Par crainte de l’Anglais, vous rêvez aujourd’hui,
L’ayant trahi pour moi, de me trahir pour lui.


Lord Withley ne craint pas de justifier le fiancé de sa fille en ces termes :


Il ne peut pas risquer des coups définitifs
Qui seraient des arrêts de mort pour nous, captifs.

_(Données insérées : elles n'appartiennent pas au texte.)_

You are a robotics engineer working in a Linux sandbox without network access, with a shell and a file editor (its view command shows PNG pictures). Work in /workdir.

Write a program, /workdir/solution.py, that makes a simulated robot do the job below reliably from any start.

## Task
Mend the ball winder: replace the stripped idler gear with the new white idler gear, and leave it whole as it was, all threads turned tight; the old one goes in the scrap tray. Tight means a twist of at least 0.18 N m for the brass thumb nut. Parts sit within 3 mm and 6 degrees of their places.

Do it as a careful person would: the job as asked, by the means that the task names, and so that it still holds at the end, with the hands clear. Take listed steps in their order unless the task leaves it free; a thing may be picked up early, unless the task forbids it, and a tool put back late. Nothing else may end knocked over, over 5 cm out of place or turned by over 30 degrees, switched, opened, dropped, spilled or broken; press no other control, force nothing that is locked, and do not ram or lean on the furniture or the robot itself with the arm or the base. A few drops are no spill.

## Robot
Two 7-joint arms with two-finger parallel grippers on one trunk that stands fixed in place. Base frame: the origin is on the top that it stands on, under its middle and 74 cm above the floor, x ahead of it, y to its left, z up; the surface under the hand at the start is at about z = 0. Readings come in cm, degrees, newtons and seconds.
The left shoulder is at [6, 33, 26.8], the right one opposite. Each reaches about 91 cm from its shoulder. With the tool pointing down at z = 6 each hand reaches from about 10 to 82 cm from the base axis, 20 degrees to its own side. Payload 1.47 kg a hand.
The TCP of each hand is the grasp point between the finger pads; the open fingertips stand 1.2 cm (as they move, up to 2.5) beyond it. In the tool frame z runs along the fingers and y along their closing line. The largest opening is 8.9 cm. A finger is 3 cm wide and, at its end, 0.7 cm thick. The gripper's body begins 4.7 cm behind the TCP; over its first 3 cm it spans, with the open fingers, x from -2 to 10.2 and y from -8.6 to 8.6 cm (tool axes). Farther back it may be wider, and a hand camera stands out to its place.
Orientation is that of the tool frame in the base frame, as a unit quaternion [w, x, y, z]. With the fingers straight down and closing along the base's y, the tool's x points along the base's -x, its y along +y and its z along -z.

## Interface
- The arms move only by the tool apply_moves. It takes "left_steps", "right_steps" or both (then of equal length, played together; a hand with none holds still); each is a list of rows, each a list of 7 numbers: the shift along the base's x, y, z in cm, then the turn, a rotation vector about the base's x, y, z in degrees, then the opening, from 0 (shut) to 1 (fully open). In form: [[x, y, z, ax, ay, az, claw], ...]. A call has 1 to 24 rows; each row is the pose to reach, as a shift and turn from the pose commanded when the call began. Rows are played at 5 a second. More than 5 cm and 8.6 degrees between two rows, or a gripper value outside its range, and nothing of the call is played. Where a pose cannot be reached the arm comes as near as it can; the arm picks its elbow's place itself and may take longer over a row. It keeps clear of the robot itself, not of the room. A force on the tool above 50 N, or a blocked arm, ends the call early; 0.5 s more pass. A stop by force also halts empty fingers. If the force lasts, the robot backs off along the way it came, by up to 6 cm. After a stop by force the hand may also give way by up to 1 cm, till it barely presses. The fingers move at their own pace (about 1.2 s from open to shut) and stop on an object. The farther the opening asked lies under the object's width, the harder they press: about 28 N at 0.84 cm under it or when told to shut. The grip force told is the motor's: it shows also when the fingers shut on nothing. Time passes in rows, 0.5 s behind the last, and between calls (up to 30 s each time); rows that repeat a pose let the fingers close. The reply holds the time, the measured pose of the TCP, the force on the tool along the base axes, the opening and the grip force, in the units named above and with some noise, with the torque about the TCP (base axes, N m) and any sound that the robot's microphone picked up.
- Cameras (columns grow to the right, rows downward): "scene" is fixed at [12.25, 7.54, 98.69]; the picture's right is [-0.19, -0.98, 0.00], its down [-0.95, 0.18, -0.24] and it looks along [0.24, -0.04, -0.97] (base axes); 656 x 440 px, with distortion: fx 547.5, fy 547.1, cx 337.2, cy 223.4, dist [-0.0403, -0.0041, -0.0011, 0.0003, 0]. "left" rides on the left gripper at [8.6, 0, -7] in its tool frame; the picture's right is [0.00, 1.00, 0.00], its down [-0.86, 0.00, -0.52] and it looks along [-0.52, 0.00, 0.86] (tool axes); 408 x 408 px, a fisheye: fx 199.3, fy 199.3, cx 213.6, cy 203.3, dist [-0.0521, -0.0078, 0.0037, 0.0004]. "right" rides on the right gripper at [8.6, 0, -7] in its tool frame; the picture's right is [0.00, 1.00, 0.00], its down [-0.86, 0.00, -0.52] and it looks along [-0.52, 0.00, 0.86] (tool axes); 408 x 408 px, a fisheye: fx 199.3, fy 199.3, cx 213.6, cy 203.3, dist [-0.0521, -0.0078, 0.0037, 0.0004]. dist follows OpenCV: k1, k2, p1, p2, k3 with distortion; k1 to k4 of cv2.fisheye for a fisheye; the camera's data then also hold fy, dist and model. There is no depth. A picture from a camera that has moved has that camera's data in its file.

Mais Cimrou et le Yogui échangent ces répliques, où l’allure cornélienne se retrouve :


Tu peux gagner le ciel !
— Mon amour m’en tient lieu !
Siva te maudira !
— Je suis mon propre dieu !


Pour les vers pittoresques, il serait facile d’en citer cent d’une beauté remarquable, et facile d’en citer autant qui sont du galimatias triple. On voit que M. Richepin n’est pas avare de surprises. La nature permet qu’il produise l’excellent et le pire, et dans des genres contraires : il produit tout ce qu’il peut, et ne se gouverne pas.

Il possède les dons de la force et de la grâce, du nombre et du mouvement ; il a l’imagination théâtrale : pourquoi n’aurait-il pas la dramatique ? Nous attendons pour juger son talent qu’il daigne concevoir un drame. Jusque-là, même en supposant que le récit du Cid, dans un recueil de morceaux choisis, soit éclipsé par le récit de Nana-Sahib, nous ne pouvons nous distraire de cette pensée que l’un, à sa place, est vraisemblable et sort naturellement de la bouche du héros après la bataille, tandis que l’autre est soufflé par l’auteur à son interprète, fort inconsidérément, à l’heure où l’assaut menace. Nous avons tort sans doute, puisque ce poème n’est pas un drame, quoique représenté sur les planches ; mais un tel souci nous incommode pour en admirer les beautés propres ; nous ne saurions ensuite le traiter avec justice, et, s’il advient que nous en parlions, le mieux sera presque aussitôt de nous taire.


Louis GANDERAX.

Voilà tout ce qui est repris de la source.